А потом я увидела деталь. Из-под высокого ворота его свитера, на шее, чуть выше ключицы, выглядывал тонкий, изящный, едва заметный контур татуировки. Что-то маленькое, тёмное, вероятно, чёрное. Я не могла разглядеть, что именно — веточка, птица, непонятный знак, — но сам факт его существования поразил меня, как удар током. Татуировка. На этом парне, который казался воплощением чистоты, порядка, почти стерильности. Это была не грубая, синяя наколка, какие были у ребят из гаража, кричащая о тюрьме, зоне или глупой, подростковой браваде. Это было что-то другое. Сокровенное. Личное. И этот контраст — строгость, аккуратность внешнего вида и эта скрытая, интимная отметина — ударил по мне с новой, неожиданной силой, вызвав приступ какого-то дикого, неосознанного, физического голода. Не по еде. По чему-то иному.

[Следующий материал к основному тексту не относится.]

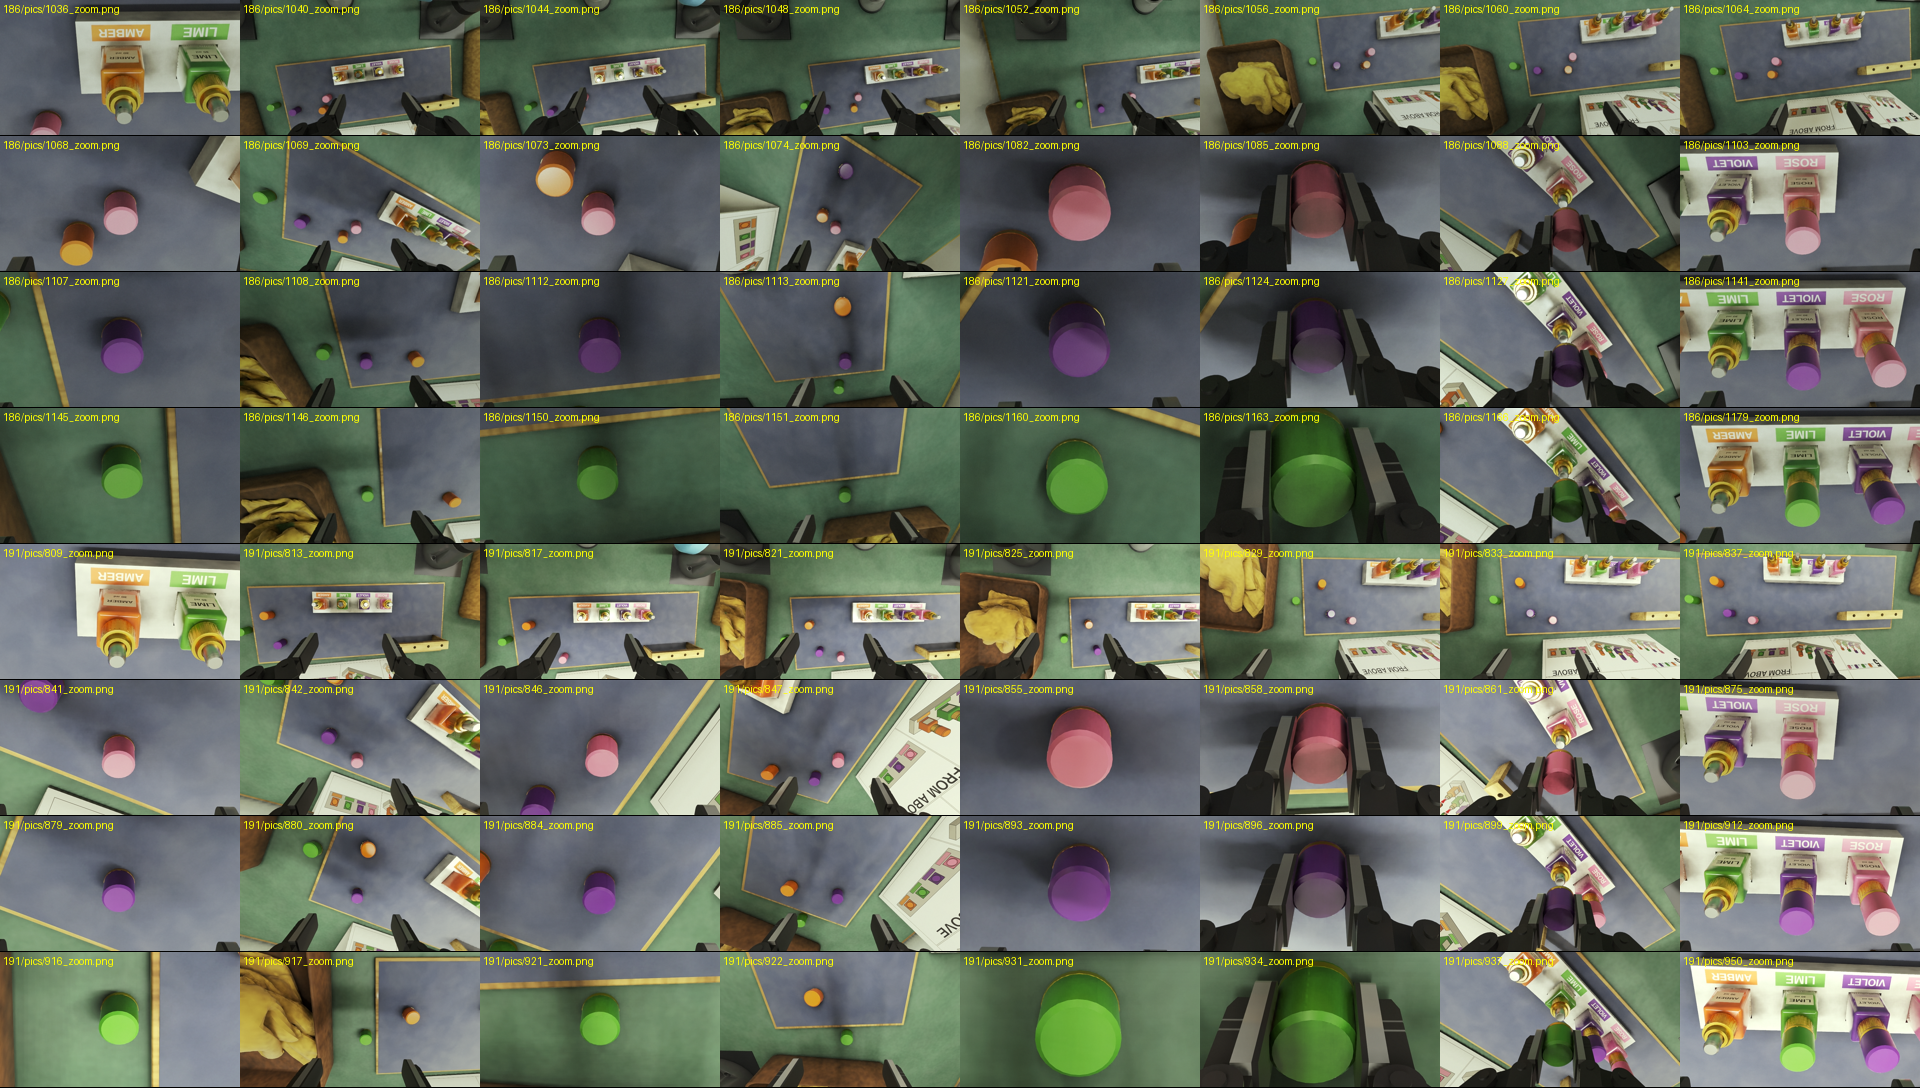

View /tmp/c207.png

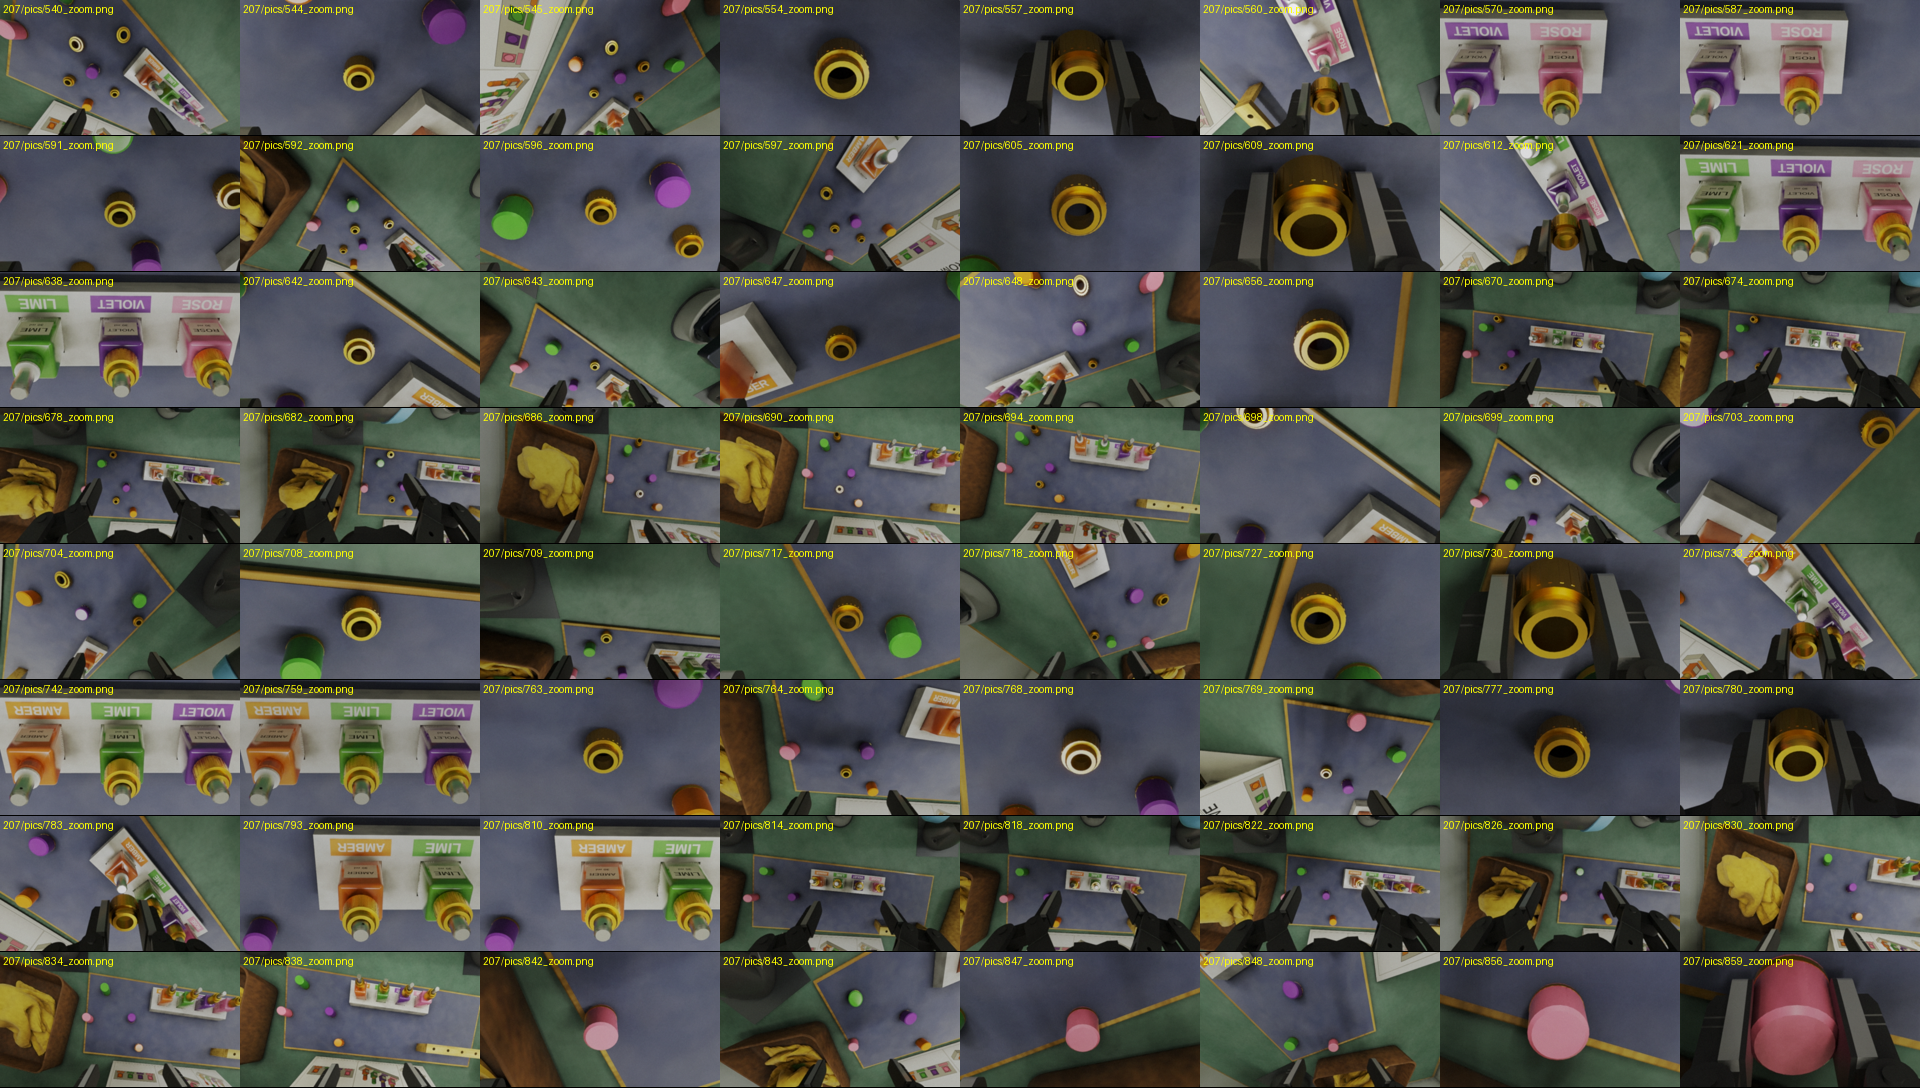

Во мне что-то ёкнуло, сдвинулось с мёртвой точки, забилось глухо и настойчиво — и это биение не было похоже ни на что, известное мне раньше. Не по-девичьи взволнованное, не с романтическим вожделением из книжек или дурацких сериалов. Оно было с жадностью. С жадностью голодного, одичавшего пса, который, бродя по помойкам, вдруг уловил за толстым, чистым, непостижимым стеклом витрины запах настоящей еды — мяса, до которого никогда не дотянуться, но аромат которого, уловленный одним лишь инстинктом, уже сводит с ума, разжигая в животе огонь безнадёжного, безумного хотения. Меня потянуло к нему магнитом такой необъяснимой, первобытной силы, что я, забыв, где нахожусь, кто я и как выгляжу, сделала шаг вперёд. Пол под ногами больше не плыл. Он стал твёрдым, холодным и беспощадно реальным, напоминая, какое расстояние лежит между нами.
Он почувствовал взгляд и поднял глаза.